Фактически, несмотря на то, что Теодин воздвиг церкви и храмы, посвященные Виталису, по всей стране и даже назвал страну в честь Божества Жизни, самому Теодину приходилось задаваться вопросом, действительно ли все верования, которых придерживались люди, содержали в себе хоть какую-то истину.
Будет ли его ждать загробная жизнь, полная радости и изобилия? Вечное наказание в аду за кровь, окрасившую его руки? Бесконечная пустота, лишенная смысла, где его существование навсегда останется в подвешенном состоянии? Впереди новая жизнь, без всех воспоминаний и багажа старой жизни? Он был неуверен.
Разговоры с Костяным Лордом на эту тему лишь вызвали признание древнего существа в невежестве. Он полагал, что это имело смысл. В каком-то смысле Костяной Лорд никогда не умирал и, естественно, не знал о том, что их ждет после смерти.

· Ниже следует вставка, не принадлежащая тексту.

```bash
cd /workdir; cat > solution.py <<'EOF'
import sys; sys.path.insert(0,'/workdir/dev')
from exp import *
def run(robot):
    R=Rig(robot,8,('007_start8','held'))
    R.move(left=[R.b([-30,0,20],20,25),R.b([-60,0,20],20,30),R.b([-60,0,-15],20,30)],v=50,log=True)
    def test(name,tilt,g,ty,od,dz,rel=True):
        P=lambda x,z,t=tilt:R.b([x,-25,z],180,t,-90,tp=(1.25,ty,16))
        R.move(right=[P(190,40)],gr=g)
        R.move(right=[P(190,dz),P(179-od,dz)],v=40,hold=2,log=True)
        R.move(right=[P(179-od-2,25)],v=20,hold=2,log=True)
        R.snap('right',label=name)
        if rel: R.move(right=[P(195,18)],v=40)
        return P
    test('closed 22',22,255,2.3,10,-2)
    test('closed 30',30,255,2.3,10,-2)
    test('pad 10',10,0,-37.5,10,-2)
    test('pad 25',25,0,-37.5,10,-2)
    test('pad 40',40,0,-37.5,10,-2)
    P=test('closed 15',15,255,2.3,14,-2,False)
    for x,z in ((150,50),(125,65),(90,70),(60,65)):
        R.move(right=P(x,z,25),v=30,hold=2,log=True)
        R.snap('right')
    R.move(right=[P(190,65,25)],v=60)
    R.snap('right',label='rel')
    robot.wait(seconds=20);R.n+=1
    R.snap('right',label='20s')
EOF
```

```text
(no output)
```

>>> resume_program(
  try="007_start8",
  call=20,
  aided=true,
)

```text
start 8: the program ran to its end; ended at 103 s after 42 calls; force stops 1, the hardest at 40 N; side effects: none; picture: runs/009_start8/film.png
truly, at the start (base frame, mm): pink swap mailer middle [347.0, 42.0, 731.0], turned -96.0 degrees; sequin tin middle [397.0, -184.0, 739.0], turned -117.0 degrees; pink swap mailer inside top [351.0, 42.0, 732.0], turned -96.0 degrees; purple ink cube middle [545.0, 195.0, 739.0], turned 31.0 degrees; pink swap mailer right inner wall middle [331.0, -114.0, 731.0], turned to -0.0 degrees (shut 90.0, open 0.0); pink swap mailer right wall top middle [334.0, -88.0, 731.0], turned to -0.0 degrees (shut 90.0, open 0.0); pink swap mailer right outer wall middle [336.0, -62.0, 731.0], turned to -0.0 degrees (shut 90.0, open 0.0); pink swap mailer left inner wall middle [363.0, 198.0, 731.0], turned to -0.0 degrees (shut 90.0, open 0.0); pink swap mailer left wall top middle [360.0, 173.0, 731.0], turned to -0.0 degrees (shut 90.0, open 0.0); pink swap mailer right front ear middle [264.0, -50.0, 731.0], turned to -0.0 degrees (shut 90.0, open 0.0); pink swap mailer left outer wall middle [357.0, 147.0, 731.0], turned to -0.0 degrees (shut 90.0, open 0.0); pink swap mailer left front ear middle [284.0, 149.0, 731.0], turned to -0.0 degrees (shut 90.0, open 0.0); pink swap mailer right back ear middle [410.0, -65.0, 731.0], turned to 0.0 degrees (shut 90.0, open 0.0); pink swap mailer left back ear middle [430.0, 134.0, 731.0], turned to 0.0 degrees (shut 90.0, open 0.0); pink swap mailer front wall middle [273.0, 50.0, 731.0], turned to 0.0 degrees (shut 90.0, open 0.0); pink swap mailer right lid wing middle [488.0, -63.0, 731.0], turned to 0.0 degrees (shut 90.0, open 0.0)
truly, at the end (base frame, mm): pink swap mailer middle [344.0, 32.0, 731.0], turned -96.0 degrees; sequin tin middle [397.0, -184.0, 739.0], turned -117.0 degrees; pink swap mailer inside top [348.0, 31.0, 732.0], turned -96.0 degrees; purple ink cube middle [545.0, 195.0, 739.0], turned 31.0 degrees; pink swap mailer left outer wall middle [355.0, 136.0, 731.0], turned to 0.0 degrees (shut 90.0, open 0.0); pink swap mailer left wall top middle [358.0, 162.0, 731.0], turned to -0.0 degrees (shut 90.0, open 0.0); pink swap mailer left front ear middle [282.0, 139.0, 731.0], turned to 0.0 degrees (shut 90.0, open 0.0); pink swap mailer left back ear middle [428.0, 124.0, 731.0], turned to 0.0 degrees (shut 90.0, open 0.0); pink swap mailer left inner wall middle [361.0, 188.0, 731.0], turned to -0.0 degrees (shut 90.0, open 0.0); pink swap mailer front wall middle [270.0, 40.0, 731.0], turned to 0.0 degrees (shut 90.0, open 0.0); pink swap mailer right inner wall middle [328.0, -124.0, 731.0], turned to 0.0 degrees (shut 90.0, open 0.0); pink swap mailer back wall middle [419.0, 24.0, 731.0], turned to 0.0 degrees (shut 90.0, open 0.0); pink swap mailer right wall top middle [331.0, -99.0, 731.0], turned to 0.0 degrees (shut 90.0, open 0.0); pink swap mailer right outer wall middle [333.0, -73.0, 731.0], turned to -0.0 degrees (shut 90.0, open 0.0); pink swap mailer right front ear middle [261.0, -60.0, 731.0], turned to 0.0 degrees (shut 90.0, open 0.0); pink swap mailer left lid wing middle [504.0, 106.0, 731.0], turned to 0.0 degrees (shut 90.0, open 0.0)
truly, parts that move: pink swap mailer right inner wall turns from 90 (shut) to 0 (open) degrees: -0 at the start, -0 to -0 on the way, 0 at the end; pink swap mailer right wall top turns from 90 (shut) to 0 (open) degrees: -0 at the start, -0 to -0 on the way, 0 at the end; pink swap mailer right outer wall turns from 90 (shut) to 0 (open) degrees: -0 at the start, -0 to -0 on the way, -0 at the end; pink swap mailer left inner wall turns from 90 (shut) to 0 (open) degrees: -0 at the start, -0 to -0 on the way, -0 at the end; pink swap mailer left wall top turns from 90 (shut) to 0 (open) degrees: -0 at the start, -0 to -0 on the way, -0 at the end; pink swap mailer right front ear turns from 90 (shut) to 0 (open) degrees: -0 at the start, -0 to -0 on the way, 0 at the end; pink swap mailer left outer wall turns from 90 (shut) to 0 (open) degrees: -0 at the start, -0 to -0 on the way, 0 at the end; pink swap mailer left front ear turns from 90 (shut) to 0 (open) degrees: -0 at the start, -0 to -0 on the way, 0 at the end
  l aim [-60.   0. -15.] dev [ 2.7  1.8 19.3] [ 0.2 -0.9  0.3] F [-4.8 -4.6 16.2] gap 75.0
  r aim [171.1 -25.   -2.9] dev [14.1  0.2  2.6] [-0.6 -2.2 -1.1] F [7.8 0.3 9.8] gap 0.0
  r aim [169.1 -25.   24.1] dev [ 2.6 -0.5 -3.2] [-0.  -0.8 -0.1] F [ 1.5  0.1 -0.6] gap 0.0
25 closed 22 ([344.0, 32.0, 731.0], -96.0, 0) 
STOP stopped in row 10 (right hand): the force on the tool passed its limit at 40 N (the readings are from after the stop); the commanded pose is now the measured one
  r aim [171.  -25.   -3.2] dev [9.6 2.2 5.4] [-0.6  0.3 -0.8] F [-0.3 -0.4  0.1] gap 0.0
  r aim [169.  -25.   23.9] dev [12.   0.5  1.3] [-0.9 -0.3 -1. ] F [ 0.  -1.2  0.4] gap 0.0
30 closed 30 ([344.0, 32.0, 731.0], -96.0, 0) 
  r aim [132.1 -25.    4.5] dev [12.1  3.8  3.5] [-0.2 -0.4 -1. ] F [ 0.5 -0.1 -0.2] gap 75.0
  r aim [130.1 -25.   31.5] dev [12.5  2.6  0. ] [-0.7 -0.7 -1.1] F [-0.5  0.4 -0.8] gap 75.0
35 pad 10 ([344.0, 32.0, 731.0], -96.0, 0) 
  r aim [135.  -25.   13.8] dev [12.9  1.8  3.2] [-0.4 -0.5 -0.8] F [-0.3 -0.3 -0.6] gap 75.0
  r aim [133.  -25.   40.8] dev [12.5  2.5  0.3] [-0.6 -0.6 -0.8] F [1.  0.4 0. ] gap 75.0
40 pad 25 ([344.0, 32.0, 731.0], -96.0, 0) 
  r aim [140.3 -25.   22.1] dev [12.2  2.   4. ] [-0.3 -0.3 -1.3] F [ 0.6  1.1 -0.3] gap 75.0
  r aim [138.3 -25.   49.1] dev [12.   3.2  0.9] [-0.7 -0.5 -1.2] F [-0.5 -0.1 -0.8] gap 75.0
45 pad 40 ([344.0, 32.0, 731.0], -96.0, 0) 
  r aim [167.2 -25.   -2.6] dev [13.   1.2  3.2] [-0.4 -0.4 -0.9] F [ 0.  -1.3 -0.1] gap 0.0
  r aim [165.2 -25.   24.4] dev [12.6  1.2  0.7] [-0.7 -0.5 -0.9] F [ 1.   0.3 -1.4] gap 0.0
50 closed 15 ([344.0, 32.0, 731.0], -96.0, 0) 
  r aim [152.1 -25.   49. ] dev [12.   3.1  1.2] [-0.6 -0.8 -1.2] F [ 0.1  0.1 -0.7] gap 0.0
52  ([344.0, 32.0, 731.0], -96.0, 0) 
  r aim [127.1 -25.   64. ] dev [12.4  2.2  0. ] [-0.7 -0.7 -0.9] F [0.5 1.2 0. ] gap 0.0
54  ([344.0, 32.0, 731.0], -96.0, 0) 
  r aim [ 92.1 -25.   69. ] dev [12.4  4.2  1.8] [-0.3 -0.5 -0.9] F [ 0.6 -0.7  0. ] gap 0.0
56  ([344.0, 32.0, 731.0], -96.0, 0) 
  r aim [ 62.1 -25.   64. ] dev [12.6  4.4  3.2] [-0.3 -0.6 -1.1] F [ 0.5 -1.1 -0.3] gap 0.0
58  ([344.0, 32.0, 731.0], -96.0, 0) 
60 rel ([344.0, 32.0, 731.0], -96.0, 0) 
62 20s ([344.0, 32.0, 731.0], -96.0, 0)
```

Однако он действительно ценил заверения Костяного Лорда в том, что у такого «хорошего» человека, как он, должна быть соответствующая хорошая загробная жизнь, даже если с их стороны это может быть просто принятием желаемого за действительное. Жест доброты по-прежнему ценился.
«Кстати, дитя, ты знаешь… сколько времени у тебя есть в этом мире?» – с некоторым трепетом спросил он Эйдина.
«Нет, дедушка», — призналась Эйдин, покачав головой. Прошло уже более десяти лет с момента ее вознесения в не-жизнь, и она остро чувствовала, что за это время не изменилась ни на грамм. Ее тело словно застыло в реке времени. «Дедушка Аарин тоже понятия не имел, но он предположил, что если такое состояние продолжится… оно вполне может длиться вечно».
«Желаю тебе жить долго и процветать, дитя мое», — сказал старик, понимающе кивнув. «Если случилось так, что вы переживете всех остальных, пожалуйста, позаботьтесь о наших потомках. Не позволяйте им сбиться с пути, если это возможно».
«Я сделаю это, дедушка. Я обещаю тебе это», — сказала она более твердым тоном.
«Это хорошо, дитя. А теперь, если ты будешь так добра, не могла бы ты отвезти вместо меня Эйринн к ее родителям? Боюсь, мне нужно в ванную».
«Но конечно», — ответила Эйдин, осторожно поднимая спящего ребенка с колен дедушки. Она наблюдала, как ее дедушка медленно прошел в ванную и закрыл дверь, прежде чем уйти и спуститься вниз, чтобы передать Эйринн брату.